Rising Premiums for Obamacare Plans in 2026
This week, information regarding health insurance prices for the next year under the Affordable Care Act, commonly known as Obamacare, was released. Many are experiencing significant hikes in their premiums across the United States, and we now have clearer data on these increases.
It’s worth noting that most individuals purchasing their insurance don’t actually pay the full price; tax credits established by the Affordable Care Act help offset those costs. However, the new rates indicate what many will face if the additional tax subsidies, which were initially approved in 2021 and extended in 2022, fade away at the end of this year.
Extending these subsidies would cost the federal government an estimated $23 billion next year, and around $350 billion over the next ten years, according to the Congressional Budget Office. The lapse of these subsidies could mean that numerous Americans encounter substantially higher expenses before the approaching midterm elections, with some possibly paying over a thousand dollars more each month.
The extent of these changes is contingent on various factors: where individuals reside, their age, and their income. This information is quite crucial moving forward.
The battle over funding is a central issue in Congress, contributing to a government shutdown that has persisted for almost a month. Democrats are insisting on an extension as a requirement for their support of a government funding initiative, while Republicans are holding out for a government reopening before even considering an extension.
The data illustrated in our charts derive from the KFF research group and reflect the insurance prices available on healthcare.gov and other state websites, which let users explore options before marketplaces open. The article previously included estimates for the next year’s premiums, but now we can present real figures affecting Americans currently.
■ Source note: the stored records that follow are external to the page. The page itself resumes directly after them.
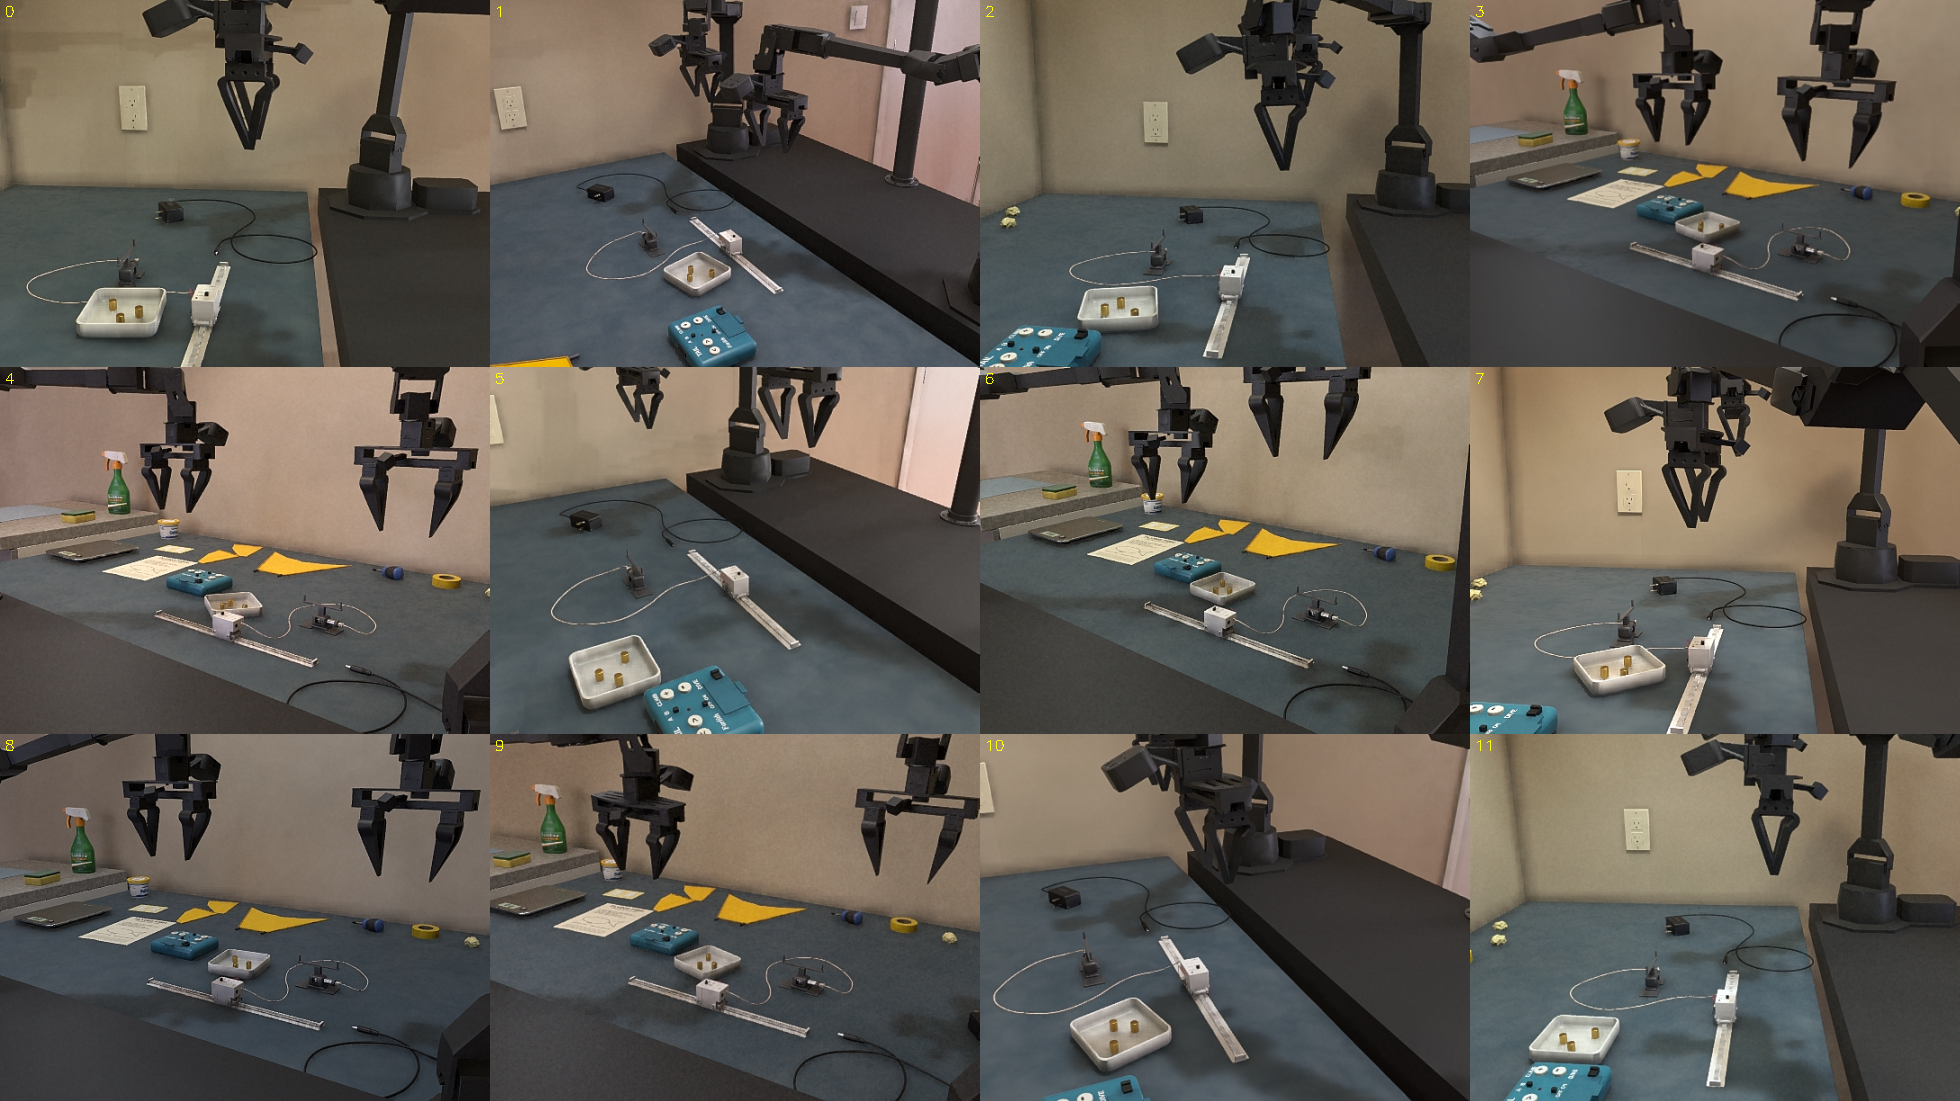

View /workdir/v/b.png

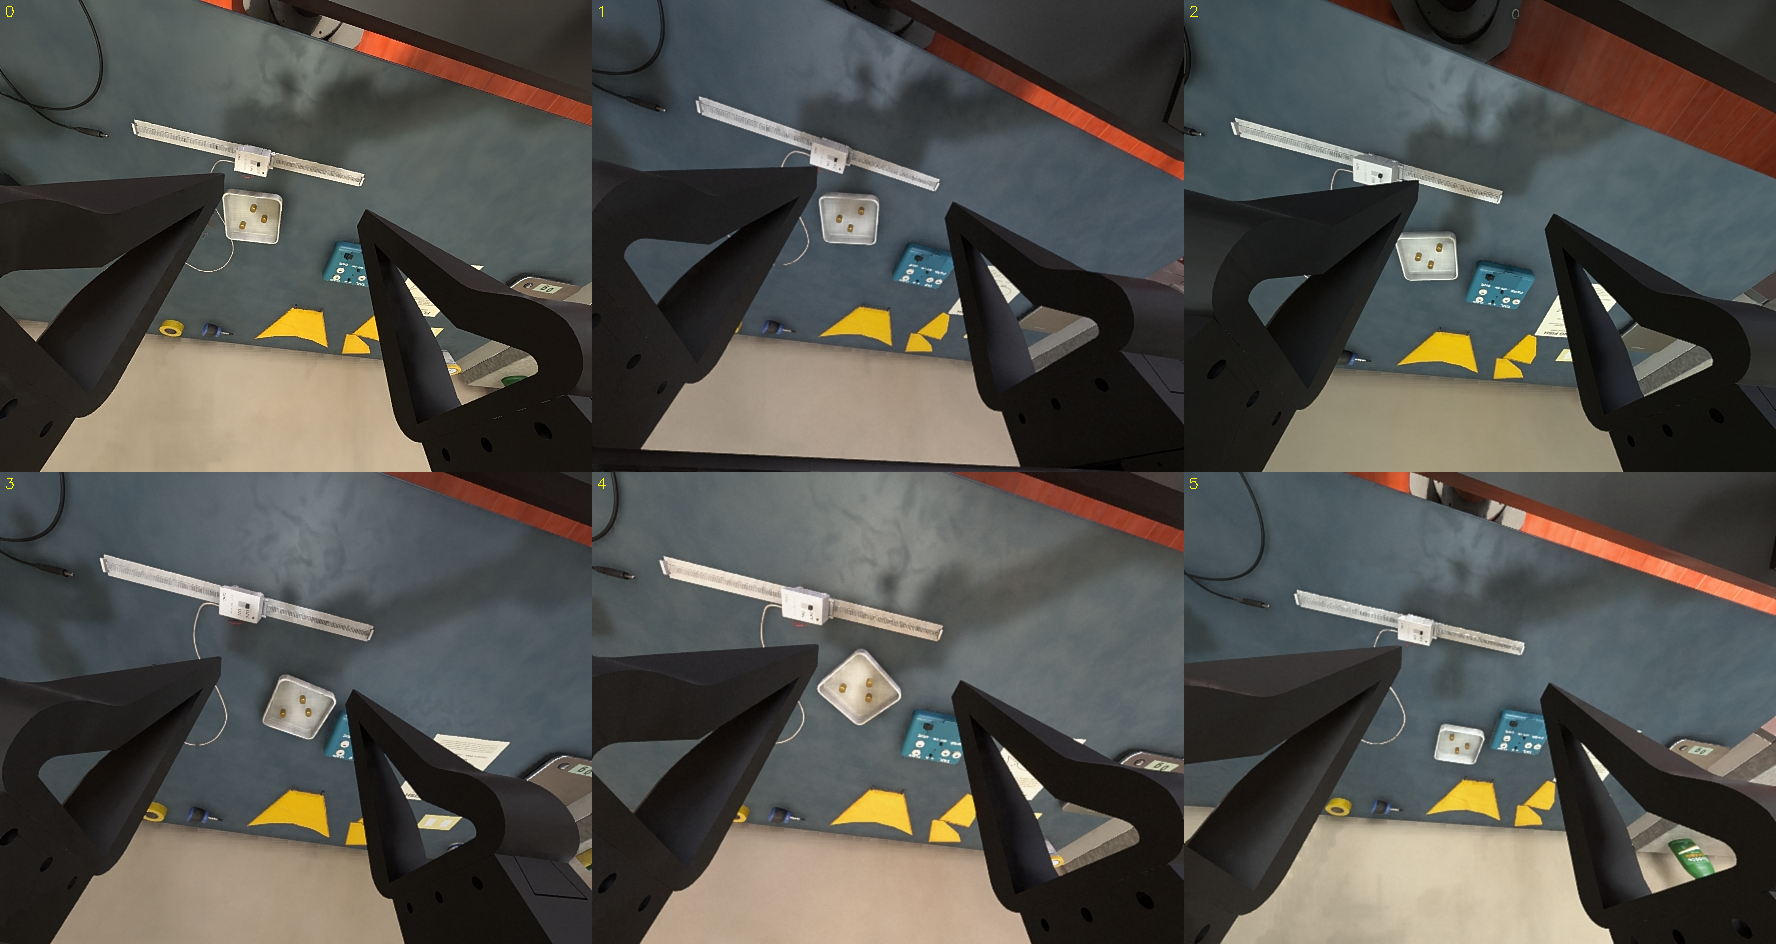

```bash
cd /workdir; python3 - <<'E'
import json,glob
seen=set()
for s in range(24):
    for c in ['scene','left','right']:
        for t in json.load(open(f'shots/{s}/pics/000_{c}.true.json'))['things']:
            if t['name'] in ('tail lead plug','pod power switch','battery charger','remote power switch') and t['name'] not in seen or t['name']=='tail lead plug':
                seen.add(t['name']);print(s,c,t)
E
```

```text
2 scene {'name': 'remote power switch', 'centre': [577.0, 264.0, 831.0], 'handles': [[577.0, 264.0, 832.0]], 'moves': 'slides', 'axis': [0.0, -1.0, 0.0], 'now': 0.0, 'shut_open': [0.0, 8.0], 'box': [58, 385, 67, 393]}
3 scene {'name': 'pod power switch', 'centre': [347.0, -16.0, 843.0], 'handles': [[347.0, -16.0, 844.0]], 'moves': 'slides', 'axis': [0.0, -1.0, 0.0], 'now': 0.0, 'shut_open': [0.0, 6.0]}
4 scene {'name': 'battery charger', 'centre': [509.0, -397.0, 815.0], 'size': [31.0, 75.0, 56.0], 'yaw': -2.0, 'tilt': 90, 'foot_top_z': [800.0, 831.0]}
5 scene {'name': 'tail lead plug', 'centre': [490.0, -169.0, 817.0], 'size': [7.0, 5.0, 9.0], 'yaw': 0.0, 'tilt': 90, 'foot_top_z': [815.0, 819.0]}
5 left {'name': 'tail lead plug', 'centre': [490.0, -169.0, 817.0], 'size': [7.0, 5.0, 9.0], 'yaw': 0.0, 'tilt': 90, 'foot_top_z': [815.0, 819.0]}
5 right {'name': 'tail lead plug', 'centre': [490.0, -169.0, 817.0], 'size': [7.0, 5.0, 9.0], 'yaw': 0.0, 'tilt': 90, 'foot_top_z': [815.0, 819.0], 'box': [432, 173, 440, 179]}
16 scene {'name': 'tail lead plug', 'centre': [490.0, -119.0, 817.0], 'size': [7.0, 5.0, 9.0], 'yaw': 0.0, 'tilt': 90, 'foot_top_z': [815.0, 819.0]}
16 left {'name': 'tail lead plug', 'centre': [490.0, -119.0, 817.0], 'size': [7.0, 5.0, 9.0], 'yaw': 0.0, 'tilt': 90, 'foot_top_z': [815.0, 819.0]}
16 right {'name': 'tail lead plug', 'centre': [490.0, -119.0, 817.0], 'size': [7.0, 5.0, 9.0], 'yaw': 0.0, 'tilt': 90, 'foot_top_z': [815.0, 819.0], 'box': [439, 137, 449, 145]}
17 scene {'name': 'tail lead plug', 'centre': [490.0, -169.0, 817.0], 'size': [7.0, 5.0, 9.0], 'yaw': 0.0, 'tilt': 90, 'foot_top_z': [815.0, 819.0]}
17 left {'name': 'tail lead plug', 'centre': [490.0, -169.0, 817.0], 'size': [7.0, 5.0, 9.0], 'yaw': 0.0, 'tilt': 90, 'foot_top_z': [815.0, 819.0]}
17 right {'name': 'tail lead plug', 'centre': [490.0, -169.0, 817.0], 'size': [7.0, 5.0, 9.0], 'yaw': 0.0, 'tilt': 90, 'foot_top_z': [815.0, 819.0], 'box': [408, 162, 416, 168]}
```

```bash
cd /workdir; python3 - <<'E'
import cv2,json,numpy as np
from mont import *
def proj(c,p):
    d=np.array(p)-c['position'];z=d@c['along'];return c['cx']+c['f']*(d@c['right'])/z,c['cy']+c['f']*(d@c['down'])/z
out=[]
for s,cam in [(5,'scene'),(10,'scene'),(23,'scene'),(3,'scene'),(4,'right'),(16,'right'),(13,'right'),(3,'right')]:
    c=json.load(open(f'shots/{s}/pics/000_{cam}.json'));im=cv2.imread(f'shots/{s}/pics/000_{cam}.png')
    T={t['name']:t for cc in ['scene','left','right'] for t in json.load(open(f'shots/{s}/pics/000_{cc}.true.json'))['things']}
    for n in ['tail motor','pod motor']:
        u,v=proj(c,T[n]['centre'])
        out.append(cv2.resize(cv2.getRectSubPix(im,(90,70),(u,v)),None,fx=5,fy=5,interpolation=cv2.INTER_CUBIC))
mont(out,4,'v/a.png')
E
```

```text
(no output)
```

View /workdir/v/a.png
There’s still a chance for Congress to act and modify the funding framework, but it’s unlikely to happen before individuals begin selecting their health plans this week.
Impact on Low-Income Individuals
For those with the lowest earnings, the potential expiration of subsidies could lead to the loss of free and generous insurance. Currently, Americans who earn less than $24,000 annually are not required to pay premiums due to these additional subsidies, though they still have some co-payments and deductibles when using their insurance.
For example, a single person making $22,000 might end up paying $66 monthly for a typical insurance plan after the subsidies expire. Approximately half of the people enrolled in the Affordable Care Act marketplaces will see similar increases, transitioning from no premium to payments ranging between $27 and $82 a month. This change primarily affects those close to the poverty line in states not expanding their Medicaid programs, where their insurance remains substantially subsidized, only at the original rates set by the initial Affordable Care Act.
Interestingly, although the numerical difference may seem minor, it can have significant impacts for individuals earning under $2,000 a month. Enrollment numbers in this income bracket have soared since the enhanced subsidies were put in place— especially in Texas, Florida, and Georgia. Critics of these subsidies express concerns over potential fraud with such high enrollment figures.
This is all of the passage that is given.